Today’s New York Times has an article blasting the Bush Administration for its interrogation policies - saying that they are outdated and ineffective.

“As the Bush administration completes secret new rules governing interrogations, a group of experts advising the intelligence agencies are arguing that the harsh techniques used since the 2001 terrorist attacks are outmoded, amateurish and unreliable.

….

While billions are spent each year to upgrade satellites and other high-tech spy machinery, the experts say, interrogation methods - possibly the most important source of information on groups like Al Qaeda - are a hodgepodge that date from the 1950s, or are modeled on old Soviet practices.”
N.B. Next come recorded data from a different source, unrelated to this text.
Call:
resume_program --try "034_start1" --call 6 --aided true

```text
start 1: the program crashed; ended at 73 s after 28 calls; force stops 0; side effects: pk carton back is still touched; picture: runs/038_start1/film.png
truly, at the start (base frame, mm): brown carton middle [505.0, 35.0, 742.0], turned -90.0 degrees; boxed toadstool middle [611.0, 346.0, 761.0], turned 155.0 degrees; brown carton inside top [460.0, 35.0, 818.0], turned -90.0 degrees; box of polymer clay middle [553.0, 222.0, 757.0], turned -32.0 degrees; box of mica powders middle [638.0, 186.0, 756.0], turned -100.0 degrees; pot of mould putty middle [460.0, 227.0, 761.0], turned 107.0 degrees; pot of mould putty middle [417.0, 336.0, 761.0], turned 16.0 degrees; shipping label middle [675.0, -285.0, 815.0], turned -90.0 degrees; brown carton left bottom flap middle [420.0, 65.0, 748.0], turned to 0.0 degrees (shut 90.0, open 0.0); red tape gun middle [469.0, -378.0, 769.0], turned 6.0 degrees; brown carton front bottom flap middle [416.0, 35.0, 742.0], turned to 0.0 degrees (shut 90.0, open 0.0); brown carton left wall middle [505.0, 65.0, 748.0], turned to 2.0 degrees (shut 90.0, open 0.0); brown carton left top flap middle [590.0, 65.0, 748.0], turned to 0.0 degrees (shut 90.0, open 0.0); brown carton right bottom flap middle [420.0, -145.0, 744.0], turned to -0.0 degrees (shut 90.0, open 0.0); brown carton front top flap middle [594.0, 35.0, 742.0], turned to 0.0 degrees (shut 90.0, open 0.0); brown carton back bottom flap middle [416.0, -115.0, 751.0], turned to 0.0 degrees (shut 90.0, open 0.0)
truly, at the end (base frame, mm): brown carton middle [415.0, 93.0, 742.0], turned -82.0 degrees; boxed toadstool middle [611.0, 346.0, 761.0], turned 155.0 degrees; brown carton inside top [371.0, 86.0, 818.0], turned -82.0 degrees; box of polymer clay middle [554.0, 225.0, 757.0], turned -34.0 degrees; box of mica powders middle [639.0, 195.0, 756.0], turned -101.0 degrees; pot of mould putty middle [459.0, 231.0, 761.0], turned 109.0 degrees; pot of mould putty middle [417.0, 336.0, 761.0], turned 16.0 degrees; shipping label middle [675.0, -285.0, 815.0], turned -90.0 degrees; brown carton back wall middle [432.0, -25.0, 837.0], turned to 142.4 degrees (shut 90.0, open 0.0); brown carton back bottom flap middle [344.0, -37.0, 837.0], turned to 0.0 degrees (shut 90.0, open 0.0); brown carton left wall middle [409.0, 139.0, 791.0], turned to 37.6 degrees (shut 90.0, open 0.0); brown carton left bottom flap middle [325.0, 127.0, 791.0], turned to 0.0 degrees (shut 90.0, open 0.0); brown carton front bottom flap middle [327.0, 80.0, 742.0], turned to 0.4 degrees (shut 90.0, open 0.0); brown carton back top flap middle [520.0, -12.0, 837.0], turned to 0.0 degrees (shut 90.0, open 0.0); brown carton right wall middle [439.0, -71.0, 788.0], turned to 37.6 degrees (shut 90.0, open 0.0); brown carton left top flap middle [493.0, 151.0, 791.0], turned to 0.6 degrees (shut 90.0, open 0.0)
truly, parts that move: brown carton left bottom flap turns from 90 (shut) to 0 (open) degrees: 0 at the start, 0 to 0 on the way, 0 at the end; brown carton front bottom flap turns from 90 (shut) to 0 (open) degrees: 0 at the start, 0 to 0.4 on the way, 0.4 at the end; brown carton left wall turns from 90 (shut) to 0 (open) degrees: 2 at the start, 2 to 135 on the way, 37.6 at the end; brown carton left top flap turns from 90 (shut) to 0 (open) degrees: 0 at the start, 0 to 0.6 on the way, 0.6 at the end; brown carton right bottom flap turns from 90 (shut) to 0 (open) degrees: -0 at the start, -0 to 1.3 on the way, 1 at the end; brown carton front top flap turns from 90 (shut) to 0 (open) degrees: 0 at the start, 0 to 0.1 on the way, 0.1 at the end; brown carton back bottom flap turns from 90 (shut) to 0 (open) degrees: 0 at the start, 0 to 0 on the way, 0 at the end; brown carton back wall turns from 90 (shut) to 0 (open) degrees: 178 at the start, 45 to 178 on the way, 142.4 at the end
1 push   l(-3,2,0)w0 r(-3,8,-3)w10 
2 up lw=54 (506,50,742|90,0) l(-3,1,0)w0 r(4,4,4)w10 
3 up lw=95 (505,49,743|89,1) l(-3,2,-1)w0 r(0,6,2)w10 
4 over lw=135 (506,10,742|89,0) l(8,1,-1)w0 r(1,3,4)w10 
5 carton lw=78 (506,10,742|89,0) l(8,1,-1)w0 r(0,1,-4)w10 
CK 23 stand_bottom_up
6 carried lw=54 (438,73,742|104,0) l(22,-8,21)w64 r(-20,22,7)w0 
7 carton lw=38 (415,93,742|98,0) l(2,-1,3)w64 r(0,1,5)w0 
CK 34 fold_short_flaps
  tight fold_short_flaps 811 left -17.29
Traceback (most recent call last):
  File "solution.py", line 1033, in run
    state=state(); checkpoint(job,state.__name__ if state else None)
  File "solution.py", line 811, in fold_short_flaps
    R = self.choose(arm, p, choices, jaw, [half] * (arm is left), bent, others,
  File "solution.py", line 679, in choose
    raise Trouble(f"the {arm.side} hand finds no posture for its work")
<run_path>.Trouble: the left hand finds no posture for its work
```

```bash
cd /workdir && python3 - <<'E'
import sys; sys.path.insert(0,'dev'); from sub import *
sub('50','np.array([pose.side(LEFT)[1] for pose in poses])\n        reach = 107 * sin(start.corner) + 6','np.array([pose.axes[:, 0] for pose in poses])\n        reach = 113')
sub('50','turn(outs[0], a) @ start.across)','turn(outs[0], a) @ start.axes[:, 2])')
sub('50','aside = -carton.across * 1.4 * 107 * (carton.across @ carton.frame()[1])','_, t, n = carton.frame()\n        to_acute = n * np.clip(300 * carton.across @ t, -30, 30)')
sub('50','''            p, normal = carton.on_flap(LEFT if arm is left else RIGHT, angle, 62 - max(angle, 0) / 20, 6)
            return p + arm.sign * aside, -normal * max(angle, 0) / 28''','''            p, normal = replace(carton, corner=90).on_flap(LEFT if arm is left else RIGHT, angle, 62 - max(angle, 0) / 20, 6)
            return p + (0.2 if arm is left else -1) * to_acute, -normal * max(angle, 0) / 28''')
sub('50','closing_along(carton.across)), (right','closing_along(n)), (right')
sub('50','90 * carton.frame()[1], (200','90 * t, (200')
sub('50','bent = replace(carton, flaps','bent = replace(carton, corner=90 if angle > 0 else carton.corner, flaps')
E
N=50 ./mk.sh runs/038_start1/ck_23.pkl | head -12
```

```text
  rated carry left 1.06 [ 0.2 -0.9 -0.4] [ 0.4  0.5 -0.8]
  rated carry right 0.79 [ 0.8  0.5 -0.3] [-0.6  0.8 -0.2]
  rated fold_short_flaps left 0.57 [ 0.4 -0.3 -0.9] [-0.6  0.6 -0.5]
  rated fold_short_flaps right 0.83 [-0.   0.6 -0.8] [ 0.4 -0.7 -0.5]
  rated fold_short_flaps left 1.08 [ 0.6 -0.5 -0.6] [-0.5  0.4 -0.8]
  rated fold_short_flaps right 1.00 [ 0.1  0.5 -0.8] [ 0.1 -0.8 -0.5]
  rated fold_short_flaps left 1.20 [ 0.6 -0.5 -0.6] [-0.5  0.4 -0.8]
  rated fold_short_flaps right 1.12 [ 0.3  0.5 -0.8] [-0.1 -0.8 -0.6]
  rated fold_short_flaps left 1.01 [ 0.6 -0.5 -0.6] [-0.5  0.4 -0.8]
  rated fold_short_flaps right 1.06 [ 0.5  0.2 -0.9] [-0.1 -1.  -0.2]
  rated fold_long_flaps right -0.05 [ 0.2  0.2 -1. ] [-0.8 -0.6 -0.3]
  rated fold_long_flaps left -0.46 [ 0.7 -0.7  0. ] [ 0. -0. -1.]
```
Actually, Andrew Sullivan convincingly documents that the techniques and justifications for the Bush Administration’s “enhanced interrogation techniques” are actually Nazi interrogation methods judged to be war crimes.

“What I am reporting is a simple empirical fact: the interrogation methods approved and defended by this president are not new. Many have been used in the past. The very phrase used by the president to describe torture-that-isn’t-somehow-torture - ‘enhanced interrogation techniques’ - is a term originally coined by the Nazis. The techniques are indistinguishable. The methods were clearly understood in 1948 as war-crimes. The punishment for them was death.”

So, in sum, the Bush Administration has used interrogation methods that fail to gather information well - but succeed in replicating Nazi war crimes against humanity. I don’t think that I can make it much clearer.